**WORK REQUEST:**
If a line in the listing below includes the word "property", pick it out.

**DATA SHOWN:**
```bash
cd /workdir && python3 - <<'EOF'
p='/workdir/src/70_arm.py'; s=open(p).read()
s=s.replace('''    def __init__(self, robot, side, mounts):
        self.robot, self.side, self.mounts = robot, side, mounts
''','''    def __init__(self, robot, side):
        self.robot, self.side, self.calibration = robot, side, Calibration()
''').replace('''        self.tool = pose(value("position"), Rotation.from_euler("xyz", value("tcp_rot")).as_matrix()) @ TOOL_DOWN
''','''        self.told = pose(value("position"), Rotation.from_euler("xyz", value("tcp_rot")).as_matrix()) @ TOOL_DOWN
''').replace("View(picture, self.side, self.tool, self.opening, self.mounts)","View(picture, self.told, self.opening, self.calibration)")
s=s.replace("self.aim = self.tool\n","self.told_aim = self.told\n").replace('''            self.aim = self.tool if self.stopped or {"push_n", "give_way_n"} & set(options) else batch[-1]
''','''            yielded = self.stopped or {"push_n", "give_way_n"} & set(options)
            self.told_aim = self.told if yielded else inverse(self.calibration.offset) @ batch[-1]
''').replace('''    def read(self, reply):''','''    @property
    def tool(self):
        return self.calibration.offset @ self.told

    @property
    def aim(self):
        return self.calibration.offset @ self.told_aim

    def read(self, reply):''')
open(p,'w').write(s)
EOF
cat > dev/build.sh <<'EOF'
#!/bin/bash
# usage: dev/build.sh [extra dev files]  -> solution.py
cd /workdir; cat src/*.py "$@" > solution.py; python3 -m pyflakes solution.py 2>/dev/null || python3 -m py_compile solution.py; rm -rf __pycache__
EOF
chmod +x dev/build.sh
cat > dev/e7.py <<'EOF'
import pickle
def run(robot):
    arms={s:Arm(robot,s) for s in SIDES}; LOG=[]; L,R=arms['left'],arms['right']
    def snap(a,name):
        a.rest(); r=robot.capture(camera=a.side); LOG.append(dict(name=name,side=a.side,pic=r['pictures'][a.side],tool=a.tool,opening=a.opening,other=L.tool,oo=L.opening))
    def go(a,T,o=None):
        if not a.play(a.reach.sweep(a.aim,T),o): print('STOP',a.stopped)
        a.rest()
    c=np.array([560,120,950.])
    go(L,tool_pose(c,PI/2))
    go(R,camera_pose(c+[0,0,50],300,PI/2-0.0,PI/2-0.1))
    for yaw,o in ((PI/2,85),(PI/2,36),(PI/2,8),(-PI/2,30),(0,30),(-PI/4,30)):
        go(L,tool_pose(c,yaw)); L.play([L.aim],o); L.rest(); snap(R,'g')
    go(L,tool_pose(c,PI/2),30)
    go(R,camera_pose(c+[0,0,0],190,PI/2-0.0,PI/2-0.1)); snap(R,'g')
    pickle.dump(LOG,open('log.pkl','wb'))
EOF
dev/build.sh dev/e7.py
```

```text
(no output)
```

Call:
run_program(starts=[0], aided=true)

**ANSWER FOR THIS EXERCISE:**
''').replace('''    def read(self, reply):''','''    @property
    @property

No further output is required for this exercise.